Tozuka M, Fidge N
Baker Medical Research Institute, Prahran, Melbourne, Victoria, Australia.
Biochem J. 1989 Jul 1;261(1):239-44. doi: 10.1042/bj2610239.
The liver plays a major role in the metabolism of plasma high-density lipoprotein (HDL). Several groups have postulated, but others refuted, the existence of a classical membrane receptor which recognizes HDL. In the present study, we identified and purified two liver HDL-binding proteins of 120 kDa (HB1) and 100 kDa (HB2), with apparent specificity for HDL3 devoid of E apolipoprotein. The plasma membrane was the richest source of the HDL-binding protein. Both proteins bound A-I and A-II apolipoproteins and retained HDL-binding activity after final purification. HB1 activity, but not that of HB2, was lost after treatment with beta-mercaptoethanol, but reduction did not change the apparent molecular mass of either protein. Antibodies against HB1 or HB2 did not cross-react, and preliminary structural investigations provide evidence to suggest that HB1 and HB2 are not structurally related. We thus provide evidence for at least two liver plasma-membrane proteins which bind HDL apolipoproteins, suggesting that protein-protein interaction participates to some degree in the mechanism of HDL recognition by cells.

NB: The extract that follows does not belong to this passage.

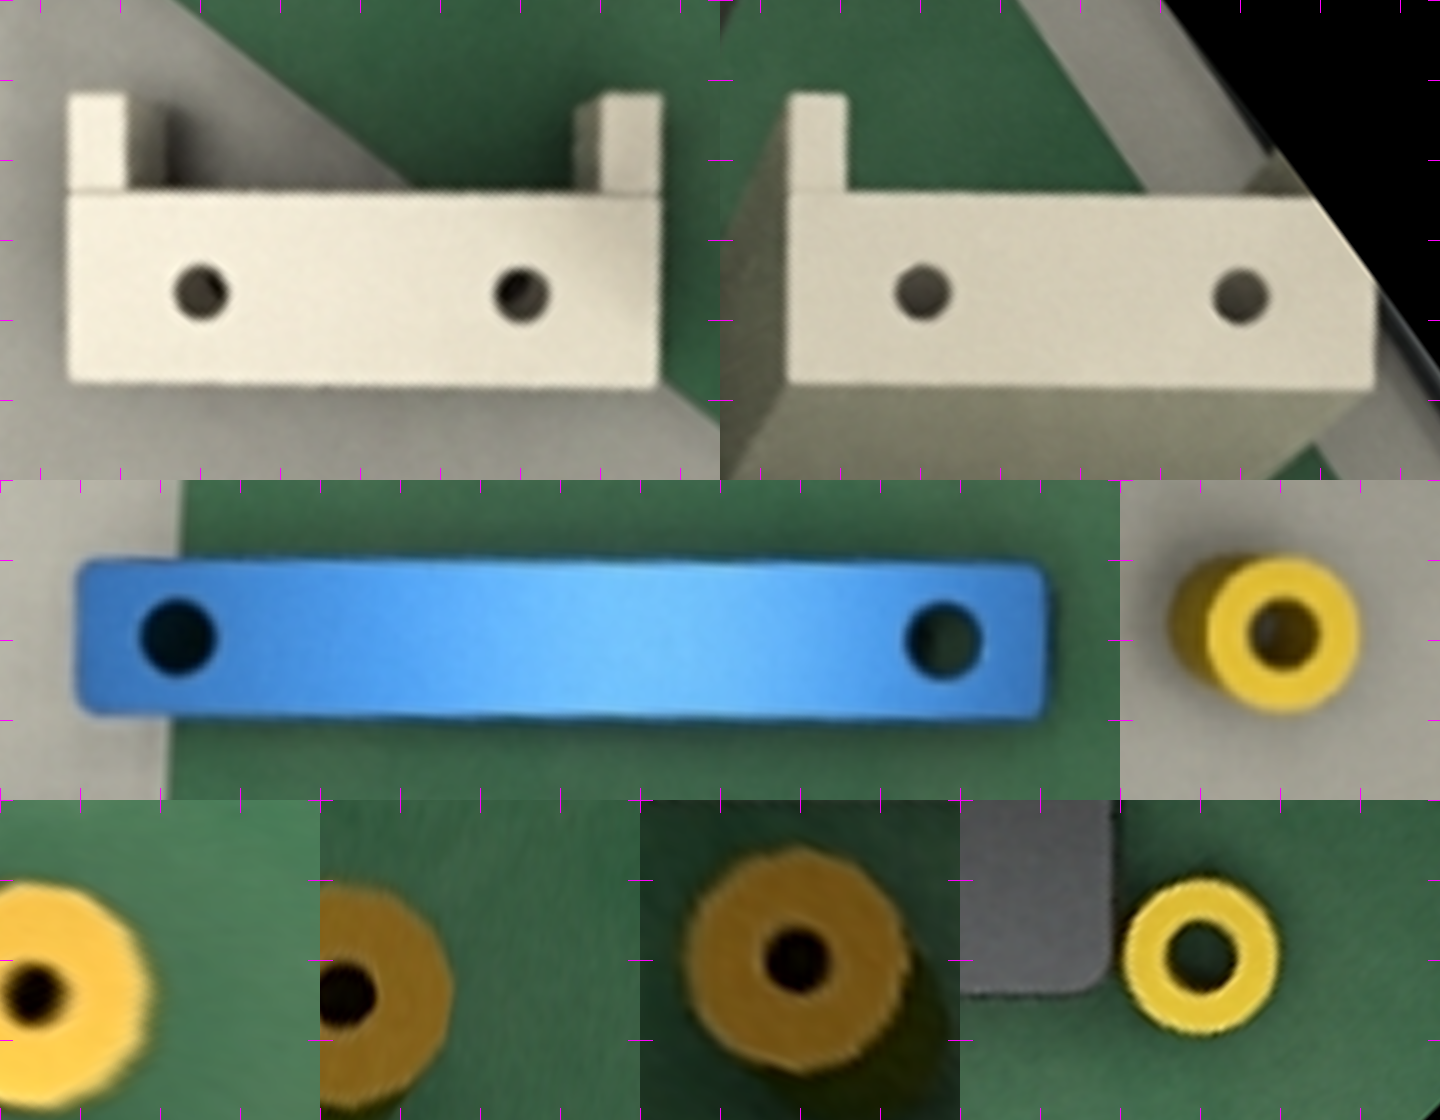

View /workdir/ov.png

肝脏在血浆高密度脂蛋白(HDL)的代谢中起主要作用。几个研究小组曾推测存在一种识别HDL的经典膜受体,但其他小组予以反驳。在本研究中,我们鉴定并纯化了两种肝脏HDL结合蛋白,分子量分别为120 kDa(HB1)和100 kDa(HB2),它们对不含E载脂蛋白的HDL3具有明显的特异性。质膜是HDL结合蛋白最丰富的来源。两种蛋白都能结合A-I和A-II载脂蛋白,并且在最终纯化后仍保留HDL结合活性。用β-巯基乙醇处理后,HB1的活性丧失,但HB2的活性未丧失,不过还原作用并未改变两种蛋白的表观分子量。针对HB1或HB2的抗体不发生交叉反应,初步结构研究提供的证据表明HB1和HB2在结构上不相关。因此,我们提供了证据,证明至少有两种肝脏质膜蛋白能结合HDL载脂蛋白,这表明蛋白质-蛋白质相互作用在某种程度上参与了细胞识别HDL的机制。